Question

example 4
pars wants to make a box by cutting out corners of a piece of paper and folding up the sides. the cardboard is 9 inches by 13 inches. the volume v(x) in cubic inches of the box is a function of the side lengths x in inches of the square cutouts.

1. write the expressions for v(x).
2. find v(4) and explain what it means in context.

Explanation:

Step1: Determine box dimensions

When we cut out squares of side - length $x$ from each corner of a cardboard that is 9 inches by 13 inches and fold up the sides, the length of the box $L=13 - 2x$, the width of the box $W = 9-2x$, and the height of the box $H=x$. The volume formula for a rectangular - box is $V = L\times W\times H$.
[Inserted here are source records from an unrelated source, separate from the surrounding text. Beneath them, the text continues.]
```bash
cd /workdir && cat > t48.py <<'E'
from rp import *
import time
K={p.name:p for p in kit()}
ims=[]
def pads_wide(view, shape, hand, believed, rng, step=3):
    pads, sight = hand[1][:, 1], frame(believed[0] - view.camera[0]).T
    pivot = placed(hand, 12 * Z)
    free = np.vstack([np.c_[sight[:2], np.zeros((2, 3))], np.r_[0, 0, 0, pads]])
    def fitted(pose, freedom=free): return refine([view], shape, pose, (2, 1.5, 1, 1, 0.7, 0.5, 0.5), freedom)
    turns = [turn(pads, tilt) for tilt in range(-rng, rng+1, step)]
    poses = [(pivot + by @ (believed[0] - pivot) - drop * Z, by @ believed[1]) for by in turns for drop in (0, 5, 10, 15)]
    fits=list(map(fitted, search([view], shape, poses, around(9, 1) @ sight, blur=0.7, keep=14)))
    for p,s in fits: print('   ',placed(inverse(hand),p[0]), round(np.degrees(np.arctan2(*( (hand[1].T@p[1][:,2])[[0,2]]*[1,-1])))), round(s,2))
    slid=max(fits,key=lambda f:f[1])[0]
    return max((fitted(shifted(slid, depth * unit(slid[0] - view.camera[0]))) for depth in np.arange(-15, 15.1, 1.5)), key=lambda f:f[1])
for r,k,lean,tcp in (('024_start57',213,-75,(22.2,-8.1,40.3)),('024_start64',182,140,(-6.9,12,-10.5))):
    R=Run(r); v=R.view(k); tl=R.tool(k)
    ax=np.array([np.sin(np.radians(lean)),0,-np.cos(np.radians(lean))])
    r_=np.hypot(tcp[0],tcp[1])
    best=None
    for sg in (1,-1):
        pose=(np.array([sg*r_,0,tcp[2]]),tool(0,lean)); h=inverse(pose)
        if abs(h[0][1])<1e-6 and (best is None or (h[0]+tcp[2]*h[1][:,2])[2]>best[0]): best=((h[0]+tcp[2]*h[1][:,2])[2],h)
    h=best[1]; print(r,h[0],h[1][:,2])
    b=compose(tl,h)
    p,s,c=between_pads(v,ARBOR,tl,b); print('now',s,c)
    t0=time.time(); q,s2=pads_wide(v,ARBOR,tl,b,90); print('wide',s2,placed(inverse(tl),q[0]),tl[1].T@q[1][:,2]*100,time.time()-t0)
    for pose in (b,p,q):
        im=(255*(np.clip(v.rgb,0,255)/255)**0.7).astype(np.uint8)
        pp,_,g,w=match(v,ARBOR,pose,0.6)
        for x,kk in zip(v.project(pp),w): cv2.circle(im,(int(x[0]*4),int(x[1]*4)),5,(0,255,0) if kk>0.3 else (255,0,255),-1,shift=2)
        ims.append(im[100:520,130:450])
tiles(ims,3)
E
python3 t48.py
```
Step2: Write the volume function

Substitute the values of $L$, $W$, and $H$ into the volume formula. So, $V(x)=(13 - 2x)(9 - 2x)x$. Expand the first two factors: $(13 - 2x)(9 - 2x)=13\times9-13\times2x-2x\times9 + 4x^{2}=117-26x - 18x+4x^{2}=117 - 44x+4x^{2}$. Then $V(x)=(117 - 44x + 4x^{2})x=4x^{3}-44x^{2}+117x$.

Step3: Calculate $V(4)$

Substitute $x = 4$ into $V(x)$:
\[

$$\begin{align*} V(4)&=4\times4^{3}-44\times4^{2}+117\times4\\ &=4\times64-44\times16 + 468\\ &=256-704+468\\ &=20 \end{align*}$$

\]
In the context of the problem, $V(4)$ represents the volume of the box (in cubic inches) when the side - length of the square cutouts is 4 inches.

Answer:

1. $V(x)=4x^{3}-44x^{2}+117x$
2. $V(4) = 20$. It means the volume of the box is 20 cubic inches when the side - length of the square cutouts is 4 inches.